Transcription factor TFAP2A drives EMT progress by activating BDKRB1 transcription: The potential mechanism by which TFAP2A promotes idiopathic pulmonary fibrosis.

Abstract

Epithelial-mesenchymal transition (EMT)-inducing signals trigger the accumulation of extracellular matrix, thereby contributing to organ pathology, including idiopathic pulmonary fibrosis (IPF). Transcription factor AP-2 alpha (TFAP2A) has been reported to facilitate the EMT process, but its function in IPF remain unknown. A mouse IPF model was established via single intratracheal instillation of bleomycin (BLM). Adenovirus carrying shRNA specifically targeting TFAP2A was administered 24 h prior to BLM challenge to achieve TFAP2A silencing. For in vitro studies, human bronchial epithelial cells (BEAS-2B) underwent lentivirus infection for 48 h to achieve TFAP2A silencing, followed by BLM treatment. We found that the expression of TFAP2A at both mRNA and protein levels was significantly upregulated in fibrotic lung tissue.
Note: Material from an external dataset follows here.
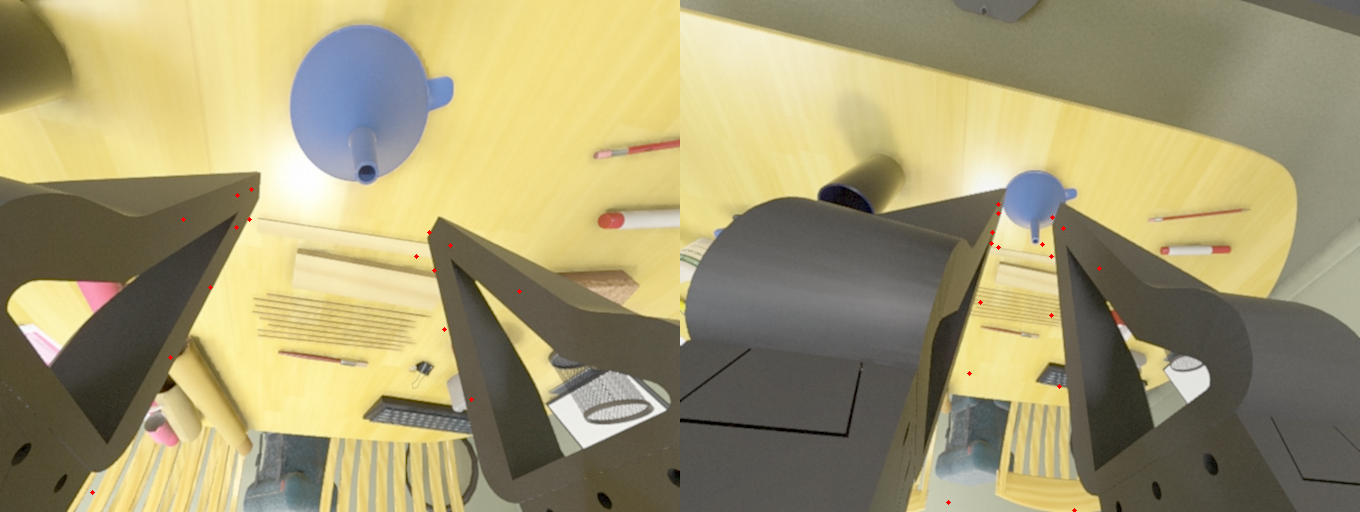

TFAP2A knockdown alleviated BLM-induced lung injury and fibrosis, as evidenced by reduced collagen deposition and decreased expression of the fibrotic biomarkers α-SMA and Collagen I. Furthermore, TFAP2A silencing inhibited BLM-induced EMT in in the lungs of fibrotic mice, characterized by the upregulation of epithelial markers (Cytokeratin-8 and E-cadherin) and downregulation of mesenchymal markers (Fibronectin, Vimentin, and N-cadherin). In vitro assays demonstrated that BLM exposure increased α-SMA protein expression and promoted the EMT process in BEAS-2B cells, which were reversed by TFAP2A knockdown. Interestingly, TFAP2A significantly upregulated the RNA level of bradykinin receptor B1 (BDKRB1), a fibrosis-inducing factor. Mechanistically, TFAP2A activated BDKRB1 transcription by binding to the promoter of BDKRB1. Overexpression of BDKRB1 abrogated the protective effects of TFAP2A knockdown against lung fibrosis. Overall, our findings demonstrate that TFAP2A drives EMT progression and promotes IPF development by transcriptionally activating BDKRB1, identifying the TFAP2A/BDKRB1 axis as a potential therapeutic target in IPF.